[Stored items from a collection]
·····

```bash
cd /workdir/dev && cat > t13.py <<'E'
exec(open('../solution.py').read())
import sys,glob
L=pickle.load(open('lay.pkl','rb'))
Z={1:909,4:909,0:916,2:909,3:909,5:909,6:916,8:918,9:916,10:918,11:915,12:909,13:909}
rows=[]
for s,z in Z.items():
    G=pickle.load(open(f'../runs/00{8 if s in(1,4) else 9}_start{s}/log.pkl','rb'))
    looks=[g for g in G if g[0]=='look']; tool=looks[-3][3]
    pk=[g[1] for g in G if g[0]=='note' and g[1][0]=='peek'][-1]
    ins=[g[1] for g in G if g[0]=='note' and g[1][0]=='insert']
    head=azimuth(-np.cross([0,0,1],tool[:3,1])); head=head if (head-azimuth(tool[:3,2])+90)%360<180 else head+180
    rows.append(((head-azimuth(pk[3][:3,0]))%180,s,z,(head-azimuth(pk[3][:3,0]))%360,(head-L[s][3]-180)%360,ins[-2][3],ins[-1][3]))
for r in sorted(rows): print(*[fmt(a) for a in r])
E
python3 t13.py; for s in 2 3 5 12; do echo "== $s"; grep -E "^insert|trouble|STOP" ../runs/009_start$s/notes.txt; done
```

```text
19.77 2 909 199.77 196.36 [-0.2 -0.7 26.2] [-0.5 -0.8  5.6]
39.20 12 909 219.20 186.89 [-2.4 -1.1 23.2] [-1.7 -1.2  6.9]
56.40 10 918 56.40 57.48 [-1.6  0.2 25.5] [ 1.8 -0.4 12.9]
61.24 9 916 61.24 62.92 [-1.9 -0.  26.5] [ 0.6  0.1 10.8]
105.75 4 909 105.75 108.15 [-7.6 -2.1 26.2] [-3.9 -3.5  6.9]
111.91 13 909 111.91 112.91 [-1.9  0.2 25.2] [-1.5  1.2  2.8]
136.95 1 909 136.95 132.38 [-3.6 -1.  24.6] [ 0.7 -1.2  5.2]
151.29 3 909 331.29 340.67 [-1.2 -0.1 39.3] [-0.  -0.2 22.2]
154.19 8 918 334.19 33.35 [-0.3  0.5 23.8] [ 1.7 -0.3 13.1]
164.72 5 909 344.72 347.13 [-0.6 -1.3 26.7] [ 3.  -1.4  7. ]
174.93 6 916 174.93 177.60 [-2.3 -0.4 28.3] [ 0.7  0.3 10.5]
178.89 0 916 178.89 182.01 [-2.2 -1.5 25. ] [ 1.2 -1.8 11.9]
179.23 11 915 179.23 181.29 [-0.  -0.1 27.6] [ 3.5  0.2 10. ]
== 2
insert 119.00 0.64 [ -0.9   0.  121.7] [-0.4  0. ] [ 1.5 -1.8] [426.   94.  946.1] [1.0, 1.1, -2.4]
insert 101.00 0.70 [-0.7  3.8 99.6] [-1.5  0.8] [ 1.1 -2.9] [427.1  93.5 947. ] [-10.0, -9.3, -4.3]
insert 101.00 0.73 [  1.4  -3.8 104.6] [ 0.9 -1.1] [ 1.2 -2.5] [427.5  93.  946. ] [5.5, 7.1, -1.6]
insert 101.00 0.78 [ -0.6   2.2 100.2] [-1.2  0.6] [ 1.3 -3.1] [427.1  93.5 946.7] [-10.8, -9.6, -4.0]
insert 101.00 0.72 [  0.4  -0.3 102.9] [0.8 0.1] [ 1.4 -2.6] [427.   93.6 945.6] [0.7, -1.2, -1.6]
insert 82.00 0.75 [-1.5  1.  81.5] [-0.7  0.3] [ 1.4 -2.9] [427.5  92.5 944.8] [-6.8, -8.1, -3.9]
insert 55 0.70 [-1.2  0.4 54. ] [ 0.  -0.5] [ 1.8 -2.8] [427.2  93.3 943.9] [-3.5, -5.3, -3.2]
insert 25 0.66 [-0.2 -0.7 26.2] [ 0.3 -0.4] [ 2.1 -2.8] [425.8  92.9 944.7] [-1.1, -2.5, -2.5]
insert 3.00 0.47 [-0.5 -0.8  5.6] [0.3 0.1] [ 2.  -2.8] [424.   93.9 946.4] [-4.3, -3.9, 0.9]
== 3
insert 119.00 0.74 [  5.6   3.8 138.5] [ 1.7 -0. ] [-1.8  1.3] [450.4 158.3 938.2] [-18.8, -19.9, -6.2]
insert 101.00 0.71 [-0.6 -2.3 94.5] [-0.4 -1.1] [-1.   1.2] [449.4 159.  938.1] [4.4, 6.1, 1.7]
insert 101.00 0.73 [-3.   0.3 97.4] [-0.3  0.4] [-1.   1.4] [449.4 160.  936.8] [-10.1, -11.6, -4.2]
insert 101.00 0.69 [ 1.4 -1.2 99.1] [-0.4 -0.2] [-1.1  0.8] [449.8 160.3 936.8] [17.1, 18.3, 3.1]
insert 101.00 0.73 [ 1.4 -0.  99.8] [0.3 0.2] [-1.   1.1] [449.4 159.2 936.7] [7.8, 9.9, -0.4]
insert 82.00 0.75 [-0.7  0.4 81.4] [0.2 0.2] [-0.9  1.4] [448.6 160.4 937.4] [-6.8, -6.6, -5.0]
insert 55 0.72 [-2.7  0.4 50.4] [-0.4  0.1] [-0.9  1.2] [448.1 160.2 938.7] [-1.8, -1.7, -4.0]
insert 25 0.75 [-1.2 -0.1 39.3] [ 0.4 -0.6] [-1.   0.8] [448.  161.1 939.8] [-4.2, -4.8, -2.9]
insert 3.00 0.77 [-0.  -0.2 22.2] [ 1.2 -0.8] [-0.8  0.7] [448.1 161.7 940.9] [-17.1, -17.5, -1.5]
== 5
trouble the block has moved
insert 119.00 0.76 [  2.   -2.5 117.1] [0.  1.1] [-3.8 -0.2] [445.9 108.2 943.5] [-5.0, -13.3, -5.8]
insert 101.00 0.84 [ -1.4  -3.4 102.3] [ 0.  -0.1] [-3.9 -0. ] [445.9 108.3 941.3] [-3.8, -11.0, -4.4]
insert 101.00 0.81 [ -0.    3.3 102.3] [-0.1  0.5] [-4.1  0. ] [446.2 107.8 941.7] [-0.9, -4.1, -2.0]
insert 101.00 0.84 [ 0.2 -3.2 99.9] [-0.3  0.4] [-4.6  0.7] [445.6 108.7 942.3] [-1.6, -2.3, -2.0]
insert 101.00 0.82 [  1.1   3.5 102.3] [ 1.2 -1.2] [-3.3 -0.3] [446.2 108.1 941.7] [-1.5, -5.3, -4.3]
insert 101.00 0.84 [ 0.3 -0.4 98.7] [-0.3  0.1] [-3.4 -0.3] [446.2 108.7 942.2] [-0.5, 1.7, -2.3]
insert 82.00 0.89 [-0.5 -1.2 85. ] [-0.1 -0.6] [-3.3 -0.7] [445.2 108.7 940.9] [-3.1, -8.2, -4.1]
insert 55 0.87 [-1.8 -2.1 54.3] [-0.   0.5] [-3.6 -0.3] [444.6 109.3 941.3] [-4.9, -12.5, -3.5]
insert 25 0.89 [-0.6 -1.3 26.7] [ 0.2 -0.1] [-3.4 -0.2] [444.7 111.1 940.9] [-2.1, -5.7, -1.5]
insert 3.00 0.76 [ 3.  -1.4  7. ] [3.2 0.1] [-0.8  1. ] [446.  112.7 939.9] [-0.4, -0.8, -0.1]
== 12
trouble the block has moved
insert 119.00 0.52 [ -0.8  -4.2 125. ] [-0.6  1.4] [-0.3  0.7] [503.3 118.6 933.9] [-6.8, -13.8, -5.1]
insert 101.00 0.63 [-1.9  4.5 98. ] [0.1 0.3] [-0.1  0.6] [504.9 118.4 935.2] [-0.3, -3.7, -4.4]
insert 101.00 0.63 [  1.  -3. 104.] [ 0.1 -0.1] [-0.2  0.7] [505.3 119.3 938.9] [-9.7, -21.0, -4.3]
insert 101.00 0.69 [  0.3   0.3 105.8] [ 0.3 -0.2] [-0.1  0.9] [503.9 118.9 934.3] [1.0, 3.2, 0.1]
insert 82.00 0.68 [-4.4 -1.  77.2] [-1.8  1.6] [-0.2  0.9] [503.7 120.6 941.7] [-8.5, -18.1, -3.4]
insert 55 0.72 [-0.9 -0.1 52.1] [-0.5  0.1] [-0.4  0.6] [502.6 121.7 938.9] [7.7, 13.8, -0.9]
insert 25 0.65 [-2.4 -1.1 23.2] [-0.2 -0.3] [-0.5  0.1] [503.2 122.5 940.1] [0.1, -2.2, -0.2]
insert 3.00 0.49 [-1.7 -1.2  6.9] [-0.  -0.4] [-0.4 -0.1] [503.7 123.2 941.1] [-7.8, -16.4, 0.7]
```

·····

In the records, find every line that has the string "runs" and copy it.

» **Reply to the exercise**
    G=pickle.load(open(f'../runs/00{8 if s in(1,4) else 9}_start{s}/log.pkl','rb'))
python3 t13.py; for s in 2 3 5 12; do echo "== $s"; grep -E "^insert|trouble|STOP" ../runs/009_start$s/notes.txt; done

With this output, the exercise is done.